Achilles Therapeutics launched with funds of £13.2 million to develop immunotherapies for cancer

Cancer Research Technology (CRT)

Syncona LLP and Cancer Research Technology (CRT) announce the formation of Achilles Therapeutics Ltd today.

The new private company will bring together world-class research from UCL (University College London) and the Francis Crick Institute, funded by Cancer Research UK and the National Institute for Health Research (NIHR).
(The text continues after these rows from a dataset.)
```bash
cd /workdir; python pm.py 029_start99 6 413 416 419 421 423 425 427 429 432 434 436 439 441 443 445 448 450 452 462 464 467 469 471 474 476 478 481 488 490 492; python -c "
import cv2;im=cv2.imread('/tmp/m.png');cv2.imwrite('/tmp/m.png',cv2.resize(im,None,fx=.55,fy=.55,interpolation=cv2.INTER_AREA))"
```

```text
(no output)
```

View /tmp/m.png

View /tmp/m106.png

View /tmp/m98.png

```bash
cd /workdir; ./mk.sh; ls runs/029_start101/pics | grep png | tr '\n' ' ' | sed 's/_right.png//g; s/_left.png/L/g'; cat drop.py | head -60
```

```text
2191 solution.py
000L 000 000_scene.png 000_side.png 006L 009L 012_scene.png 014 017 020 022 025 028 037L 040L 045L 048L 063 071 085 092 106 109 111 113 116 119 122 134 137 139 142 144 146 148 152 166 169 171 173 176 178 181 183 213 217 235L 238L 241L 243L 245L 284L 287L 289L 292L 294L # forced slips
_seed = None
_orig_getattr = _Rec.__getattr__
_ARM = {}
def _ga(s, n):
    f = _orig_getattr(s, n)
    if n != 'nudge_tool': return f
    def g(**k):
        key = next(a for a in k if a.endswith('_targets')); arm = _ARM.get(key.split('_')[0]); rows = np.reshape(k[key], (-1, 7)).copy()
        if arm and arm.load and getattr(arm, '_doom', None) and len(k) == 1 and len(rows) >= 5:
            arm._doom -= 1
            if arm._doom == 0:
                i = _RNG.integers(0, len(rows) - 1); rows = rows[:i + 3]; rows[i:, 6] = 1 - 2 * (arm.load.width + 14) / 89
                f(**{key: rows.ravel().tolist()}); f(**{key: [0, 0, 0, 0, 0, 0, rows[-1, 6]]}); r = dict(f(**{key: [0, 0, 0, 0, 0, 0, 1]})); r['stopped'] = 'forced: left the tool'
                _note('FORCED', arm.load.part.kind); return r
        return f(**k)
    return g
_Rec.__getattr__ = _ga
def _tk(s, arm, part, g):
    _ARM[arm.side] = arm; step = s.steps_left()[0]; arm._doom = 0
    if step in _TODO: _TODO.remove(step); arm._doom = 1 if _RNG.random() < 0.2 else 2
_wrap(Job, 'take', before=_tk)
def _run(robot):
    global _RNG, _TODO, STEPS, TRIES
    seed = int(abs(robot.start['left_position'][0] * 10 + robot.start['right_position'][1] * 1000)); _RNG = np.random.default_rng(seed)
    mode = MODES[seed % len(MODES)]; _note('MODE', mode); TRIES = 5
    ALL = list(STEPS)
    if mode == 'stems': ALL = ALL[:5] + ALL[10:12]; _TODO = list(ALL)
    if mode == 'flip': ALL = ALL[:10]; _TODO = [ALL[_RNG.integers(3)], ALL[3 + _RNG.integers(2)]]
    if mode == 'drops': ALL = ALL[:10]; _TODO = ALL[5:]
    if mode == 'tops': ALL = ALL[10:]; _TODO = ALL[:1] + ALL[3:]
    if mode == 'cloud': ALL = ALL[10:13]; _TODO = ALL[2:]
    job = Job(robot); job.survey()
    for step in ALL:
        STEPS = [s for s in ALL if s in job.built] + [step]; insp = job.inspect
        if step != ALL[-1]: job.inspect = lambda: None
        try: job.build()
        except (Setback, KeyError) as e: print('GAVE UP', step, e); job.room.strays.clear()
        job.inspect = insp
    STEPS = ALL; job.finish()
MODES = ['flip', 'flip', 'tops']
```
“We’re delighted to be able to bring this exciting science closer to the clinic. We hope to create a new and kinder treatment for this hard-to-treat disease that results in around 36,000 patient deaths each year in the UK.” Professor Charles Swanton, scientific founder of Achilles Therapeutics

Achilles Therapeutics will design therapies to target truncal tumour neo-antigens – unique flags to the immune system present on the surface of every cancer cell, which were first discovered by Cancer Research UK and the NIHR University College London Hospitals (UCLH) Biomedical Research Centre (BRC) funded scientists at the Francis Crick Institute and UCL Cancer Institute.

Truncal tumour neo-antigens are present on all cancer cells in an individual patient’s tumour but not on healthy cells, so could allow scientists to target and destroy tumours without harming healthy tissues.

Syncona and CRT, with the support of UCL Business (UCLB) and the Crick, formed Achilles Therapeutics with a successful financing round of £13.2 million ($17.5 million) led by Syncona with the CRT Pioneer Fund and the UCL Technology Fund.

The company founders bring together world-class capability from three prestigious institutions. They are:

  1. Professor Charles Swanton, Group Leader and Royal Society Napier Professor at the Francis Crick Institute and UCL Cancer Institute working on cancer evolution and genome instability and a consultant at UCLH
  2. Professor Karl Peggs, Group Leader of the Stem Cell Transplantation and Cellular Immunotherapy Group at UCL Cancer Institute and a consultant at UCLH
  3. Dr Sergio Quezada, Group Leader of the Immune Regulation and Tumour Immunotherapy Group at UCL Cancer Institute
  4. Professor Mark Lowdell, Director of the Centre for Cell, Gene & Tissue Therapeutics at the Royal Free Hospital.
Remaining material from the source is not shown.